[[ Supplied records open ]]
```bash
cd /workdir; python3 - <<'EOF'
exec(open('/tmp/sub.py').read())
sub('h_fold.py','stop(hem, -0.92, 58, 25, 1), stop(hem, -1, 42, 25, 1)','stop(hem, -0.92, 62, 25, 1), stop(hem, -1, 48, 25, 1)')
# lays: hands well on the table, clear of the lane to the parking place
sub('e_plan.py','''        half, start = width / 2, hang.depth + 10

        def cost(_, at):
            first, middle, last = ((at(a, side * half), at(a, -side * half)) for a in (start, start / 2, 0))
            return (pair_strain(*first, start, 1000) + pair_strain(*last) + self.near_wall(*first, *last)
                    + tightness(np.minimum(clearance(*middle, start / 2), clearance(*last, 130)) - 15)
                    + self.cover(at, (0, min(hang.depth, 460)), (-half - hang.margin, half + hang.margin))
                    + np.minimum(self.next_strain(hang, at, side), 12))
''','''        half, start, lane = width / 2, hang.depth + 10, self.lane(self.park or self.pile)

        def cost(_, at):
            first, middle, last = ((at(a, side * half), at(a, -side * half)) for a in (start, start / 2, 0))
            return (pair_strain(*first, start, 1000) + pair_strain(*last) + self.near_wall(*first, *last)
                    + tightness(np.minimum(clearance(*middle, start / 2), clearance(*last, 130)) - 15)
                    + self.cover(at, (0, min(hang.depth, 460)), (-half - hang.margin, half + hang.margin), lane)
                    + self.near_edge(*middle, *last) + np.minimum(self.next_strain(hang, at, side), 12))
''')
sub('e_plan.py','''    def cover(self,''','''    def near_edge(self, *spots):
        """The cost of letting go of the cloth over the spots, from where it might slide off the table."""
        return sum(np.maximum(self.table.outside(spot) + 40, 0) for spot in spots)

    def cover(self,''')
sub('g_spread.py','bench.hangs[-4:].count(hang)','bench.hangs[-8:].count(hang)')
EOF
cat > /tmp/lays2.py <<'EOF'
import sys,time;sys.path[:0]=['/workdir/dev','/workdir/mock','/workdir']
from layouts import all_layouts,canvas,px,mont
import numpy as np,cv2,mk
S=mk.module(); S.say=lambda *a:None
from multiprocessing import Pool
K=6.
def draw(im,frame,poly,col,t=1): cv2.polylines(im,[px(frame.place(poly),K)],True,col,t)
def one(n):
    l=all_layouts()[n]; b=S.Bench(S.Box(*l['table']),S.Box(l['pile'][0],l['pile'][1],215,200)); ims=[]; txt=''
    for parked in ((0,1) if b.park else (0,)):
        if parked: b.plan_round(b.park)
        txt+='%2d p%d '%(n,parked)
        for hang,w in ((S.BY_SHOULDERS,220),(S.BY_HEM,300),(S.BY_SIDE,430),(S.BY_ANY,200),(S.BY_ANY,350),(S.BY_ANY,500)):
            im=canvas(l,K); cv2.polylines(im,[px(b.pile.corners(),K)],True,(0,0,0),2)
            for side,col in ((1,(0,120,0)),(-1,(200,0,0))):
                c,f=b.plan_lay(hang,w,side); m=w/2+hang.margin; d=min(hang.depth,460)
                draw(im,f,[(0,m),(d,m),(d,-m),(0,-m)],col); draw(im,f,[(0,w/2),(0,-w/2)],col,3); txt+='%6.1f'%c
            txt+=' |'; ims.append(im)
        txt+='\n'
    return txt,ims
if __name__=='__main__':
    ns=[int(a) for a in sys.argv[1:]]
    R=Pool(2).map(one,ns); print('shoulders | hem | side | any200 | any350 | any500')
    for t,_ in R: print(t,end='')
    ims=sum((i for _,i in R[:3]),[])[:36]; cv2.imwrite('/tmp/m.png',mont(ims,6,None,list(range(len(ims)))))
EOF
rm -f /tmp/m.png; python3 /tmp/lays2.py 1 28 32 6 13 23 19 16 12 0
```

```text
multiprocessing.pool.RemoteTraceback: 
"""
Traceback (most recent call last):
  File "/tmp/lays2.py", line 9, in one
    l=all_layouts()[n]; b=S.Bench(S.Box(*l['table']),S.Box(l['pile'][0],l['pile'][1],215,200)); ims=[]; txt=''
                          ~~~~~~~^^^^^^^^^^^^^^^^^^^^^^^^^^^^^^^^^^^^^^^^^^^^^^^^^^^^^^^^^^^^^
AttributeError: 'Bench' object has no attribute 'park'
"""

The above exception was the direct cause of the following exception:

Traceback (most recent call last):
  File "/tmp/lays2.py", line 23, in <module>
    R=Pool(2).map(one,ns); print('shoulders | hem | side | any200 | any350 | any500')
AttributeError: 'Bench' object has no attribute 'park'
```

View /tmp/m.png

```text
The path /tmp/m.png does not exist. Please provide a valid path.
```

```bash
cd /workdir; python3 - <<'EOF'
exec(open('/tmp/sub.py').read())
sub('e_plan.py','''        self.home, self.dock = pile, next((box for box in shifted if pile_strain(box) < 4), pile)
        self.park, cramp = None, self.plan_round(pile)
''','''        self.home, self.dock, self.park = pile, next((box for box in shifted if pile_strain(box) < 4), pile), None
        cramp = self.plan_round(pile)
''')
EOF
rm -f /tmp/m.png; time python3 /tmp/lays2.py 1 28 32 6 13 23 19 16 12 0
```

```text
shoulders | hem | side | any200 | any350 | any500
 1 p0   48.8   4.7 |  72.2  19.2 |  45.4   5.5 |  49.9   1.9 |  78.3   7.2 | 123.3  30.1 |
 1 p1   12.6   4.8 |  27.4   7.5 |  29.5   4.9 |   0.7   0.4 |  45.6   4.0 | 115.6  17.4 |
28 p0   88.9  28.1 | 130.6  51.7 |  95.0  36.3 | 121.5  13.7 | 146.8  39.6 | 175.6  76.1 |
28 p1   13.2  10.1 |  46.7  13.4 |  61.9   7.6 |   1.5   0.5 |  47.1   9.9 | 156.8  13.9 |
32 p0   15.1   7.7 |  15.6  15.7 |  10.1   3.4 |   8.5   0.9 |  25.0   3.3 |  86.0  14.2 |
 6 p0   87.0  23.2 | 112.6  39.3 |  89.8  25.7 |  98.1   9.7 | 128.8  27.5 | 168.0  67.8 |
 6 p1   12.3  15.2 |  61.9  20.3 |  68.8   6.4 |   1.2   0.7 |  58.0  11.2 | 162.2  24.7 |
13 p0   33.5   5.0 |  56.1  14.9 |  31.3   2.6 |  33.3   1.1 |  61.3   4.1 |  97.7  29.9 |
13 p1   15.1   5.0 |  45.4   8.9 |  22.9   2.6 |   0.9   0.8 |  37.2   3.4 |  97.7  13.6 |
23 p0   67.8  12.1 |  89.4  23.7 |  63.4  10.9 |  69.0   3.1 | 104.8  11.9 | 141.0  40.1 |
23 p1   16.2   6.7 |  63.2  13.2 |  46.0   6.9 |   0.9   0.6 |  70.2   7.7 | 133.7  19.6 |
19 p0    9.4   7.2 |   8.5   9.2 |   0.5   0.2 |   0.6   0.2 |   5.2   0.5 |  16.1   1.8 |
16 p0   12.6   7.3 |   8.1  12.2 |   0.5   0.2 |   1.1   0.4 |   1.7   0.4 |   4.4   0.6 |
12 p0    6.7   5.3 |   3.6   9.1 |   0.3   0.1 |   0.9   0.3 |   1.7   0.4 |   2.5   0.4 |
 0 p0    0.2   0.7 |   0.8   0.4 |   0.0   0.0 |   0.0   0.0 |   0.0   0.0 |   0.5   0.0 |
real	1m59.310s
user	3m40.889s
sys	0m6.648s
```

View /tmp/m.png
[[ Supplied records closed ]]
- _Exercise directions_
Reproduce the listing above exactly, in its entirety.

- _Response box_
```bash
cd /workdir; python3 - <<'EOF'
exec(open('/tmp/sub.py').read())
sub('h_fold.py','stop(hem, -0.92, 58, 25, 1), stop(hem, -1, 42, 25, 1)','stop(hem, -0.92, 62, 25, 1), stop(hem, -1, 48, 25, 1)')
# lays: hands well on the table, clear of the lane to the parking place
sub('e_plan.py','''        half, start = width / 2, hang.depth + 10

        def cost(_, at):
            first, middle, last = ((at(a, side * half), at(a, -side * half)) for a in (start, start / 2, 0))
            return (pair_strain(*first, start, 1000) + pair_strain(*last) + self.near_wall(*first, *last)
                    + tightness(np.minimum(clearance(*middle, start / 2), clearance(*last, 130)) - 15)
                    + self.cover(at, (0, min(hang.depth, 460)), (-half - hang.margin, half + hang.margin))
                    + np.minimum(self.next_strain(hang, at, side), 12))
''','''        half, start, lane = width / 2, hang.depth + 10, self.lane(self.park or self.pile)

        def cost(_, at):
            first, middle, last = ((at(a, side * half), at(a, -side * half)) for a in (start, start / 2, 0))
            return (pair_strain(*first, start, 1000) + pair_strain(*last) + self.near_wall(*first, *last)
                    + tightness(np.minimum(clearance(*middle, start / 2), clearance(*last, 130)) - 15)
                    + self.cover(at, (0, min(hang.depth, 460)), (-half - hang.margin, half + hang.margin), lane)
                    + self.near_edge(*middle, *last) + np.minimum(self.next_strain(hang, at, side), 12))
''')
sub('e_plan.py','''    def cover(self,''','''    def near_edge(self, *spots):
        """The cost of letting go of the cloth over the spots, from where it might slide off the table."""
        return sum(np.maximum(self.table.outside(spot) + 40, 0) for spot in spots)

    def cover(self,''')
sub('g_spread.py','bench.hangs[-4:].count(hang)','bench.hangs[-8:].count(hang)')
EOF
cat > /tmp/lays2.py <<'EOF'
import sys,time;sys.path[:0]=['/workdir/dev','/workdir/mock','/workdir']
from layouts import all_layouts,canvas,px,mont
import numpy as np,cv2,mk
S=mk.module(); S.say=lambda *a:None
from multiprocessing import Pool
K=6.
def draw(im,frame,poly,col,t=1): cv2.polylines(im,[px(frame.place(poly),K)],True,col,t)
def one(n):
    l=all_layouts()[n]; b=S.Bench(S.Box(*l['table']),S.Box(l['pile'][0],l['pile'][1],215,200)); ims=[]; txt=''
    for parked in ((0,1) if b.park else (0,)):
        if parked: b.plan_round(b.park)
        txt+='%2d p%d '%(n,parked)
        for hang,w in ((S.BY_SHOULDERS,220),(S.BY_HEM,300),(S.BY_SIDE,430),(S.BY_ANY,200),(S.BY_ANY,350),(S.BY_ANY,500)):
            im=canvas(l,K); cv2.polylines(im,[px(b.pile.corners(),K)],True,(0,0,0),2)
            for side,col in ((1,(0,120,0)),(-1,(200,0,0))):
                c,f=b.plan_lay(hang,w,side); m=w/2+hang.margin; d=min(hang.depth,460)
                draw(im,f,[(0,m),(d,m),(d,-m),(0,-m)],col); draw(im,f,[(0,w/2),(0,-w/2)],col,3); txt+='%6.1f'%c
            txt+=' |'; ims.append(im)
        txt+='\n'
    return txt,ims
if __name__=='__main__':
    ns=[int(a) for a in sys.argv[1:]]
    R=Pool(2).map(one,ns); print('shoulders | hem | side | any200 | any350 | any500')
    for t,_ in R: print(t,end='')
    ims=sum((i for _,i in R[:3]),[])[:36]; cv2.imwrite('/tmp/m.png',mont(ims,6,None,list(range(len(ims)))))
EOF
rm -f /tmp/m.png; python3 /tmp/lays2.py 1 28 32 6 13 23 19 16 12 0
```

```text
multiprocessing.pool.RemoteTraceback: 
"""
Traceback (most recent call last):
  File "/tmp/lays2.py", line 9, in one
    l=all_layouts()[n]; b=S.Bench(S.Box(*l['table']),S.Box(l['pile'][0],l['pile'][1],215,200)); ims=[]; txt=''
                          ~~~~~~~^^^^^^^^^^^^^^^^^^^^^^^^^^^^^^^^^^^^^^^^^^^^^^^^^^^^^^^^^^^^^
AttributeError: 'Bench' object has no attribute 'park'
"""

The above exception was the direct cause of the following exception:

Traceback (most recent call last):
  File "/tmp/lays2.py", line 23, in <module>
    R=Pool(2).map(one,ns); print('shoulders | hem | side | any200 | any350 | any500')
AttributeError: 'Bench' object has no attribute 'park'
```

View /tmp/m.png

```text
The path /tmp/m.png does not exist. Please provide a valid path.
```

```bash
cd /workdir; python3 - <<'EOF'
exec(open('/tmp/sub.py').read())
sub('e_plan.py','''        self.home, self.dock = pile, next((box for box in shifted if pile_strain(box) < 4), pile)
        self.park, cramp = None, self.plan_round(pile)
''','''        self.home, self.dock, self.park = pile, next((box for box in shifted if pile_strain(box) < 4), pile), None
        cramp = self.plan_round(pile)
''')
EOF
rm -f /tmp/m.png; time python3 /tmp/lays2.py 1 28 32 6 13 23 19 16 12 0
```

```text
shoulders | hem | side | any200 | any350 | any500
 1 p0   48.8   4.7 |  72.2  19.2 |  45.4   5.5 |  49.9   1.9 |  78.3   7.2 | 123.3  30.1 |
 1 p1   12.6   4.8 |  27.4   7.5 |  29.5   4.9 |   0.7   0.4 |  45.6   4.0 | 115.6  17.4 |
28 p0   88.9  28.1 | 130.6  51.7 |  95.0  36.3 | 121.5  13.7 | 146.8  39.6 | 175.6  76.1 |
28 p1   13.2  10.1 |  46.7  13.4 |  61.9   7.6 |   1.5   0.5 |  47.1   9.9 | 156.8  13.9 |
32 p0   15.1   7.7 |  15.6  15.7 |  10.1   3.4 |   8.5   0.9 |  25.0   3.3 |  86.0  14.2 |
 6 p0   87.0  23.2 | 112.6  39.3 |  89.8  25.7 |  98.1   9.7 | 128.8  27.5 | 168.0  67.8 |
 6 p1   12.3  15.2 |  61.9  20.3 |  68.8   6.4 |   1.2   0.7 |  58.0  11.2 | 162.2  24.7 |
13 p0   33.5   5.0 |  56.1  14.9 |  31.3   2.6 |  33.3   1.1 |  61.3   4.1 |  97.7  29.9 |
13 p1   15.1   5.0 |  45.4   8.9 |  22.9   2.6 |   0.9   0.8 |  37.2   3.4 |  97.7  13.6 |
23 p0   67.8  12.1 |  89.4  23.7 |  63.4  10.9 |  69.0   3.1 | 104.8  11.9 | 141.0  40.1 |
23 p1   16.2   6.7 |  63.2  13.2 |  46.0   6.9 |   0.9   0.6 |  70.2   7.7 | 133.7  19.6 |
19 p0    9.4   7.2 |   8.5   9.2 |   0.5   0.2 |   0.6   0.2 |   5.2   0.5 |  16.1   1.8 |
16 p0   12.6   7.3 |   8.1  12.2 |   0.5   0.2 |   1.1   0.4 |   1.7   0.4 |   4.4   0.6 |
12 p0    6.7   5.3 |   3.6   9.1 |   0.3   0.1 |   0.9   0.3 |   1.7   0.4 |   2.5   0.4 |
 0 p0    0.2   0.7 |   0.8   0.4 |   0.0   0.0 |   0.0   0.0 |   0.0   0.0 |   0.5   0.0 |
real	1m59.310s
user	3m40.889s
sys	0m6.648s
```

View /tmp/m.png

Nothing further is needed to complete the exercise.